Sun Sentinel Palm Beach Edition
Cubans mourn plane crash dead; officials ID 20 bodies
HAVANA — At morgues and in church services, tearful Cubans on Sunday mourned loved ones who died in the country’s worst air disaster in three decades.
Island authorities said they have identified 20 bodies and recovered all human remains from the field next to Havana’s international airport where a passenger jet crashed Friday, killing 110 people.
Cuba’s chief forensics official, Jorge Gonzalez, said all families had been contacted and asked to provide blood and objects such as photographs and tooth- brushes that could be used in identifications.
He said the number of bodies recovered by authorities matches the tally of those on board, accounting for three Cuban women who were the only survivors and are hospitalized in serious condition, so it is believed none are unaccounted for.
Gonzalez said many of the bodies were affected by the trauma of the crash, the flames and the heat, and the identification process could take at least 30 days.

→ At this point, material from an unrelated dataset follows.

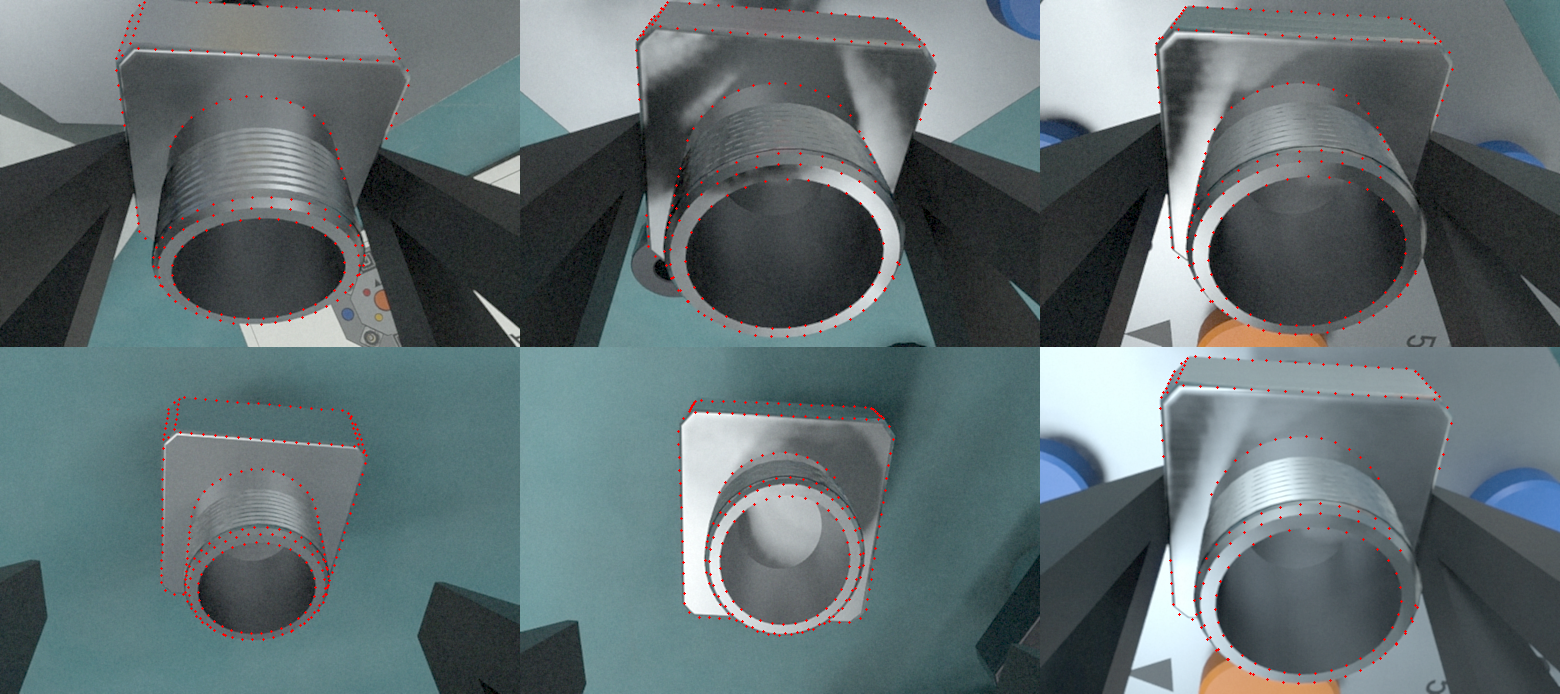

The Boeing 737 belonging to a Mexican charter company and hired by Cu- ban state-run airline Cubana de Aviacion veered sharply shortly after takeoff from Havana on Friday afternoon and crashed in a fireball in a cassava field. Its destination had been the eastern city of Holguin.
It was carrying 107 passengers — mostly Cubans and also five foreigners — and a six-person flight crew from Mexico. Some family members of the Mexican victims arrived in Cuba late Saturday to assist in the identifications.
Cuba has declared two days of mourning over the disaster, whose cause is under investigation.